Gunman in Vegas seemed to have each step planned
Shooter placed cameras in hotel to watch police
LAS VEGAS, Nev. — Investigators trying to determine what sparked the deadliest mass shooting in modern U.S. history have found the massacre to be the work of a sophisticated planner with the means and desire to inflict unprecedented carnage.
But on the second full day after Stephen Paddock smashed out the windows of a hotel suite on the Las Vegas Strip and opened fire on a crowd of concert- goers, authorities still were trying to understand what drove him to such evil.
Several new details emerged Tuesday about Paddock, a 64-year-old retired accountant, and how he worked methodically to thwart law enforcement as he killed scores
of people and injured hundreds.
As he fired round after round during an 11-minute stretch from a suite on the 32nd floor of the Mandalay Bay Resort and Casino, Paddock used video cameras to keep an eye out for police storming his hotel room, according to Clark County Sheriff Joe Lombardo.
Paddock hid one camera in the peephole of his suite and two more in the hall, at least one of them disguised on a service cart, authorities said. At one point, he shot numerous rounds through the door, wounding a security guard. Paddock eventually put a gun into his mouth and pulled the trigger as SWAT officers closed in. They found him with blood pooling behind his head and around the empty shell casings that littered the carpet, a handgun near his body.
“It was preplanned, extensively, and I’m pretty sure that he evaluated everything that he did in his actions, which is troublesome,” Lombardo said.
The sheriff said investigators were “making progress” on determining a motive, but answers remained elusive. There were few clues in Paddock’s background.
Neighbors in several states where Paddock owned homes in retirement communities described him as surly, unfriendly and standoffish. Paddock was the son of a bank robber who was once on the FBI’s most-wanted list and whom authorities described at the time as a “psychopath,” but Paddock’s brother said their father was not involved in their lives when they were children.
Until carrying out the massacre Sunday night, which left 59 dead and over 500 injured, Paddock had no criminal history himself. Despite repeated claims by Islamic State to the contrary, he also had no ties to international terror groups, authorities said. He had done some government work during his career, as a letter carrier for the Postal Service, an agent for the Internal Revenue Service and an auditor for the federal government’s Defense Contract Audit Agency in the late 1970s and 1980s. He was divorced twice and recently had been dating a woman from the Philippines who has Australian citizenship. He was known to gamble routinely and extensively.

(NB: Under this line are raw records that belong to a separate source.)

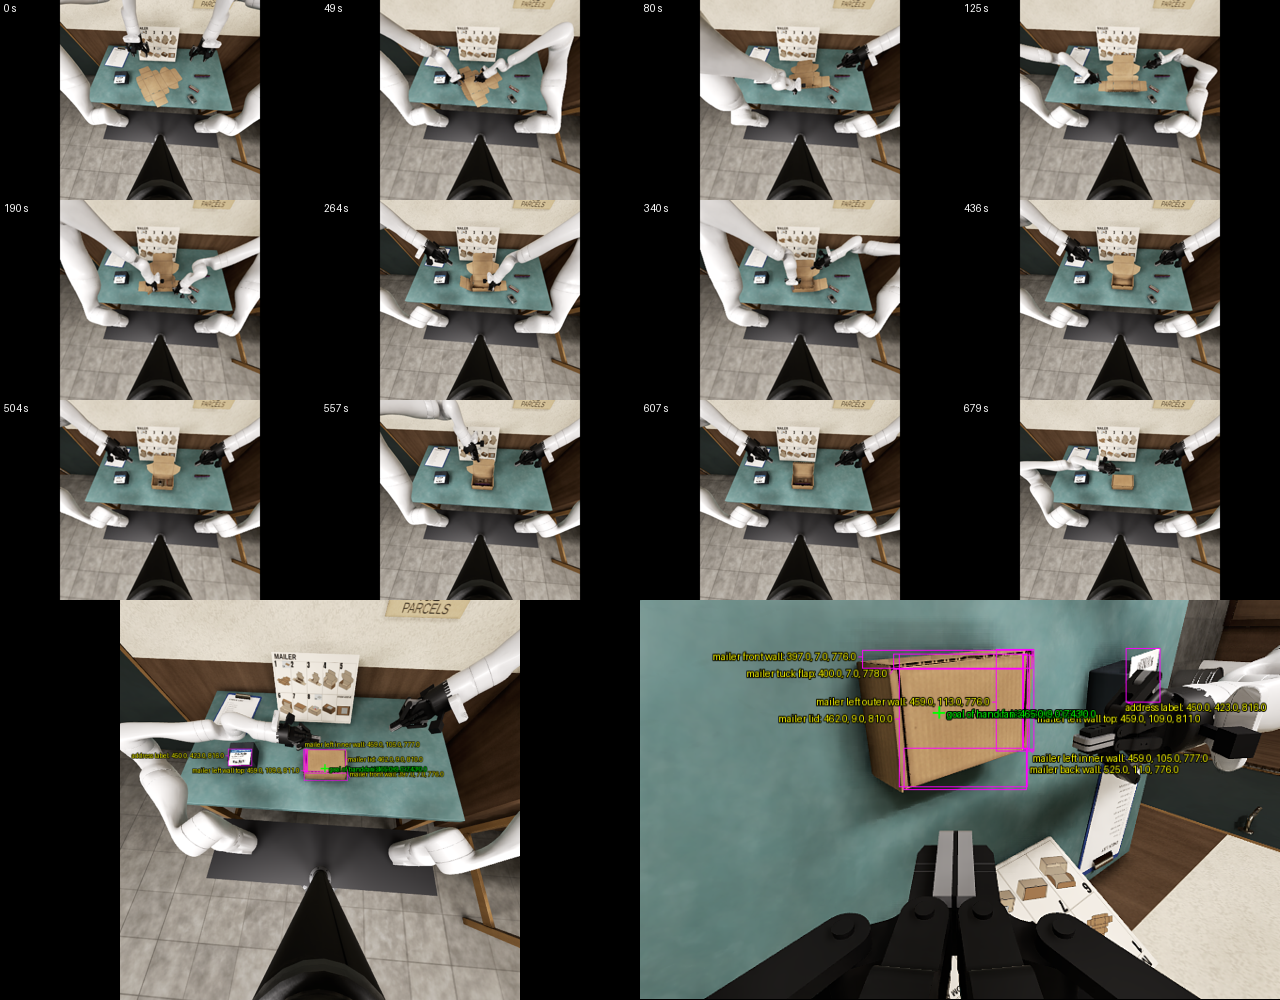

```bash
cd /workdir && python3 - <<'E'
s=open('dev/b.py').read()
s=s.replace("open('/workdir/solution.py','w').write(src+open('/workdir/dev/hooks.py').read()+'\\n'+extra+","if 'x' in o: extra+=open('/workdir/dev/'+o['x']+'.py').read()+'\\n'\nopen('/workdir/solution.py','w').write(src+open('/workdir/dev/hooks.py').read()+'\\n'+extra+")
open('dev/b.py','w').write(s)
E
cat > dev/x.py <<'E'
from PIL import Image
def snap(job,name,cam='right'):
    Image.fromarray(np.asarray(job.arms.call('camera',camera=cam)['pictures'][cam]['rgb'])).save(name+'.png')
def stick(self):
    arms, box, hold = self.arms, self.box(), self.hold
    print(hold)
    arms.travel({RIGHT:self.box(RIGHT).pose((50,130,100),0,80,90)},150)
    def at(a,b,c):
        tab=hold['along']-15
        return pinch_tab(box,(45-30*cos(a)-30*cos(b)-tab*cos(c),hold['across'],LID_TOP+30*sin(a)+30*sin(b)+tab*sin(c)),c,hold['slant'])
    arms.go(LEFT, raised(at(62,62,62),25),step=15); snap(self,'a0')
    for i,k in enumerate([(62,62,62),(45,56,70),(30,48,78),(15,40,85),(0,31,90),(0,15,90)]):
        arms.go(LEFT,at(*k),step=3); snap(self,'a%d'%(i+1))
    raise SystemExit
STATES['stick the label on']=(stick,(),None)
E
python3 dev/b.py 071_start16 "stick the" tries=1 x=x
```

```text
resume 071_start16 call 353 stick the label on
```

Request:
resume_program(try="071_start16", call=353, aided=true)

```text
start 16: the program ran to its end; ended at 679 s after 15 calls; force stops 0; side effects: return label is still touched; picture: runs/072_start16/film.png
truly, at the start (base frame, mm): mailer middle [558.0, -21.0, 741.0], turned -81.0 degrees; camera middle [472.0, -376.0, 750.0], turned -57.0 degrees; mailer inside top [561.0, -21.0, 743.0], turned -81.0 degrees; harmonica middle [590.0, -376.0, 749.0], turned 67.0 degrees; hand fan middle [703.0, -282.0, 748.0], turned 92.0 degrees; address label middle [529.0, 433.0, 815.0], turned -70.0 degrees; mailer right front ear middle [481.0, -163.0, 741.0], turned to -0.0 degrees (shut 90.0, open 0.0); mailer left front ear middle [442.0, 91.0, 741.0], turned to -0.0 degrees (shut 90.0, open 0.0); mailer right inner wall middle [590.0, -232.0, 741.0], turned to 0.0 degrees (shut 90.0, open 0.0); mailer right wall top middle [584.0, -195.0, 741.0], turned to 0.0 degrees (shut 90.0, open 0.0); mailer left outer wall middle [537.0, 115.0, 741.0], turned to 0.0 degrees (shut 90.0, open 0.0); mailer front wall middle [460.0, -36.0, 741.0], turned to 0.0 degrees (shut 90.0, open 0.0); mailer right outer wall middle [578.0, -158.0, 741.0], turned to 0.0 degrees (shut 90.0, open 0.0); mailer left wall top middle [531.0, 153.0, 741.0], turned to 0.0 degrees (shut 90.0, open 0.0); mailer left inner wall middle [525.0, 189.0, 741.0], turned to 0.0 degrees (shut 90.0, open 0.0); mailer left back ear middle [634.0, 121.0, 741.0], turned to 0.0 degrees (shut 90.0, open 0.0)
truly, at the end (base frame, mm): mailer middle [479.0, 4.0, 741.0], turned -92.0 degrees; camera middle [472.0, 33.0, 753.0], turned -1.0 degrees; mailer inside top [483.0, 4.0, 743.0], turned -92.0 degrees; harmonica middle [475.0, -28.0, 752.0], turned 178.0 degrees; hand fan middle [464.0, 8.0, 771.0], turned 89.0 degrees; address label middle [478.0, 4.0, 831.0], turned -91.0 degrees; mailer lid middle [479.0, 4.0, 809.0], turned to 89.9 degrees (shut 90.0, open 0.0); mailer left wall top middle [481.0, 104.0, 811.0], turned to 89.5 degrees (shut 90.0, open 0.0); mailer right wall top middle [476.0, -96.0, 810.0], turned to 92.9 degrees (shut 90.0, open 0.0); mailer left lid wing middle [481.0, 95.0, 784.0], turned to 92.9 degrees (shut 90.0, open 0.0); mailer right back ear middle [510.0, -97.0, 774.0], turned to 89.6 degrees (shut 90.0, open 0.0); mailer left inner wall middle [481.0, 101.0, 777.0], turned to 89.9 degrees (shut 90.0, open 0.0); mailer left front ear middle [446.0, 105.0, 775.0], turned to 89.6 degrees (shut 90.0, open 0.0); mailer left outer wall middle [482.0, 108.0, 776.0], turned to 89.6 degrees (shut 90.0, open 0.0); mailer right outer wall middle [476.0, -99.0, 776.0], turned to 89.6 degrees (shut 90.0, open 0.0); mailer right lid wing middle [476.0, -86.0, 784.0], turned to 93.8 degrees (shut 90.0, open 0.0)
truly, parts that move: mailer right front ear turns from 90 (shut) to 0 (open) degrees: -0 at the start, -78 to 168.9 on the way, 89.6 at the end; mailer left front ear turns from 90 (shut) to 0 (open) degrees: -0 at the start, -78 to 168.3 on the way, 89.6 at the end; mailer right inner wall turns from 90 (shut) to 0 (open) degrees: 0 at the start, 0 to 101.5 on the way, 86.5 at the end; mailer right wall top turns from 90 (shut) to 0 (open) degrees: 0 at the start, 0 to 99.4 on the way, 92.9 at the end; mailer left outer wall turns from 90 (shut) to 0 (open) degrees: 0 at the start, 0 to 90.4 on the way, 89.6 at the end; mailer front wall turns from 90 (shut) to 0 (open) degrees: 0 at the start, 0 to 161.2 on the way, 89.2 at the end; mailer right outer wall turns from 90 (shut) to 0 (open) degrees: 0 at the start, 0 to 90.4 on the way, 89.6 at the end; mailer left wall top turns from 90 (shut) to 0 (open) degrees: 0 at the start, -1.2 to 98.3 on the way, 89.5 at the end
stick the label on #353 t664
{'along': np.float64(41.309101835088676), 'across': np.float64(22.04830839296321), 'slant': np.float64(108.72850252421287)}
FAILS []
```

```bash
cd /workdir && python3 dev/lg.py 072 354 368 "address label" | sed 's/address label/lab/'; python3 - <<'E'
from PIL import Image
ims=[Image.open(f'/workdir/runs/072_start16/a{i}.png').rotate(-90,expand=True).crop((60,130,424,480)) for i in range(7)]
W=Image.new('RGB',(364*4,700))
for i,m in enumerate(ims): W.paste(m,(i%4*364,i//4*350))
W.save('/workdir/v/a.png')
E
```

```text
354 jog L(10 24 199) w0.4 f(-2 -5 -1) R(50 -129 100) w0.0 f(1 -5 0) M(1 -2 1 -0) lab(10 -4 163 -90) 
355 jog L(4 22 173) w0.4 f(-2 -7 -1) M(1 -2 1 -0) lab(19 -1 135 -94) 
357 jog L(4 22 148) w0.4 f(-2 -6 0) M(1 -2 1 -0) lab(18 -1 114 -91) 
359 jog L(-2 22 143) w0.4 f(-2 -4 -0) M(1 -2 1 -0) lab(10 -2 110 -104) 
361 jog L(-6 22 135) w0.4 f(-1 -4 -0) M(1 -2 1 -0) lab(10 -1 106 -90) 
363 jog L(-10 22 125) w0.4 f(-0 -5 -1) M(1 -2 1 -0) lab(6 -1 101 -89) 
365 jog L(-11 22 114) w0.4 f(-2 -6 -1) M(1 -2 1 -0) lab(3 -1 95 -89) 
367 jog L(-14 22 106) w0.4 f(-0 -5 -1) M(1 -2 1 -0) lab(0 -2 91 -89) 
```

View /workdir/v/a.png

Some public officials seemed to suggest Paddock’s mind was troubled, though there were no immediate indications that he had been diagnosed with a mental illness or was anything other than fully aware of what he was doing.

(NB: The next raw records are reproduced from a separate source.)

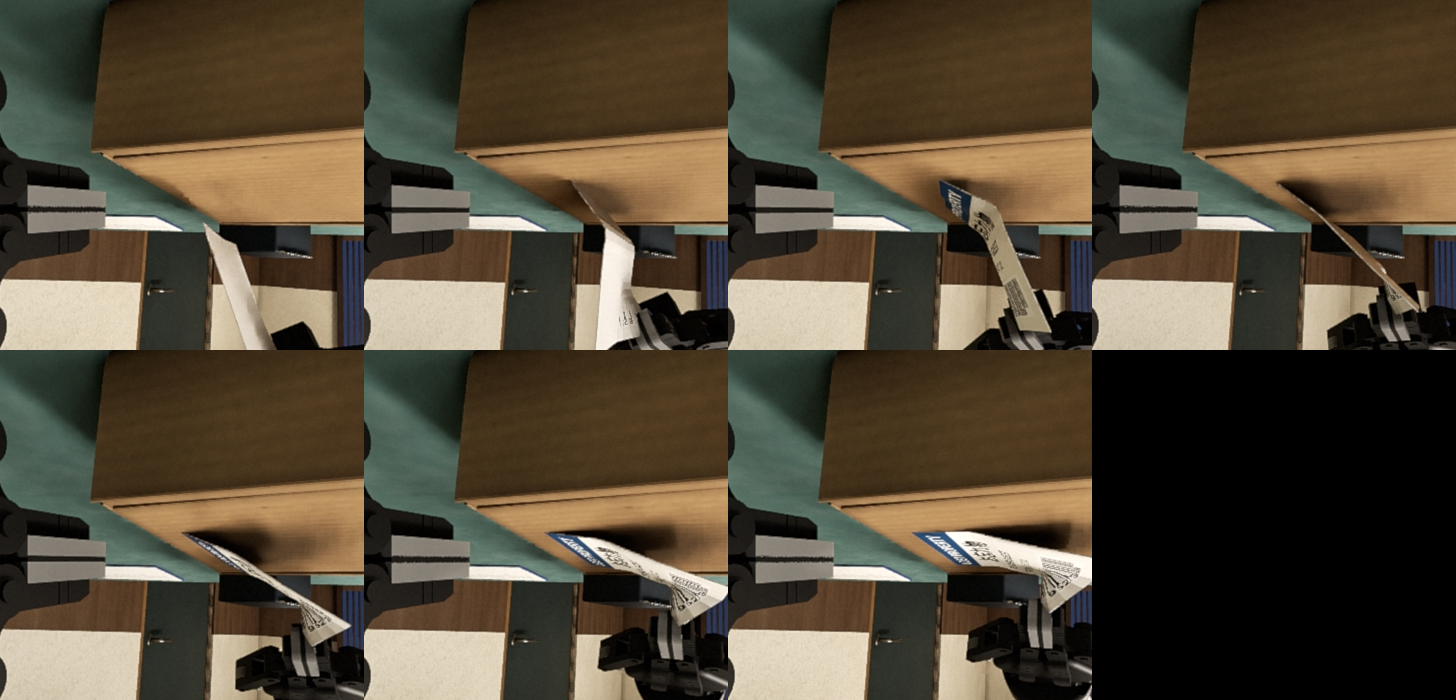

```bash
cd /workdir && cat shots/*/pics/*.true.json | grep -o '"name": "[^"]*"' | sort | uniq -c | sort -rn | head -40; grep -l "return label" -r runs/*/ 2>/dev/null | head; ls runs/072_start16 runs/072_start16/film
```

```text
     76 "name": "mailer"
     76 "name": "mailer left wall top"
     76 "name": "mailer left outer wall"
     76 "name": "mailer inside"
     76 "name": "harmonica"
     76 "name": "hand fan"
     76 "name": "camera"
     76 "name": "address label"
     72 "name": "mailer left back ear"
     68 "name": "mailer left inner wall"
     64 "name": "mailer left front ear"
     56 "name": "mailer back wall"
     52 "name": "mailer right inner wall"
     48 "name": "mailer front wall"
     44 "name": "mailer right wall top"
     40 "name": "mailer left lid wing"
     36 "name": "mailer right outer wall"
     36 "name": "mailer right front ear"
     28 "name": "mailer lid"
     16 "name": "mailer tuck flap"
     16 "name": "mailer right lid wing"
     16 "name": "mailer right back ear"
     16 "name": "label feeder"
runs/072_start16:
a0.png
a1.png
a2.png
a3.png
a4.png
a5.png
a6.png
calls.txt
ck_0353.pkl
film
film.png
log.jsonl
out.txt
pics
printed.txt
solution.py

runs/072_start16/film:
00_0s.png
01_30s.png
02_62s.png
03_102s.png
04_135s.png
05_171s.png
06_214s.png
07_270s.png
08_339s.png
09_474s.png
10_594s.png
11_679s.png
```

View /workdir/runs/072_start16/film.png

“A normal person would not cause this type of harm to innocent people,” said Rep. Ruben Kihuen, D-Nev. “Clearly, there was something wrong with this man.”
People close to the investigation also said that in the weeks before the attack, Paddock transferred a large amount of money — close to $100,000 — to someone in the Philippines, possibly his girlfriend. The significance of that development was not immediately clear, though investigators said they were looking into Paddock’s finances and his interest in high-stakes gambling.
The girlfriend, Marilou Danley, returned to the United States from the Philippines on Tuesday and was met by federal agents at the airport, according to The Associated Press. Investigators considered her a “person of interest,” Lombardo said. Sen. Dean Heller, R-Nev., said that police are eager to talk to her, because Paddock “doesn’t meet any profiles” and the “best lead is through this girlfriend.”
At his home in Orlando, Eric Paddock, Stephen Paddock’s brother, said he doubts Danley had any prior knowledge of the attack and speculated that Stephen may have been trying to quietly ensure her financial stability. Stephen Paddock loved and doted on his girlfriend, whom he had met when she was a hostess at a casino, Eric Paddock said. The couple often gambled side by side.
“He manipulated her to be as far away from here and safe when he committed this,” Eric Paddock said. “The people he loved he took care of, and as he was descending into hell he took care of her.”
Clark County Coroner John Fudenberg on Tuesday evening clarified that Paddock was among the 59 slain in the incident; previously, authorities had said he wasn’t.
Undersheriff Kevin McMahill warned that the number of dead and injured could fluctuate as the investigation progresses.
“The answer that the coroner provided you is the most recent, relevant number that we have,” McMahill said.
The shooting reignited the debate on Capitol Hill and across the country about whether lawmakers should impose new restrictions on firearms. Several Democrats used the massacre to push for new restrictions, and House Speaker Paul Ryan, R-Wis., asserted Tuesday that Republican leaders have no plans to advance a bill, which passed a House committee last month, that would make it easier to buy gun silencers.
Tuesday morning, President Donald Trump said, “We’ll be talking about gun laws as time goes by.”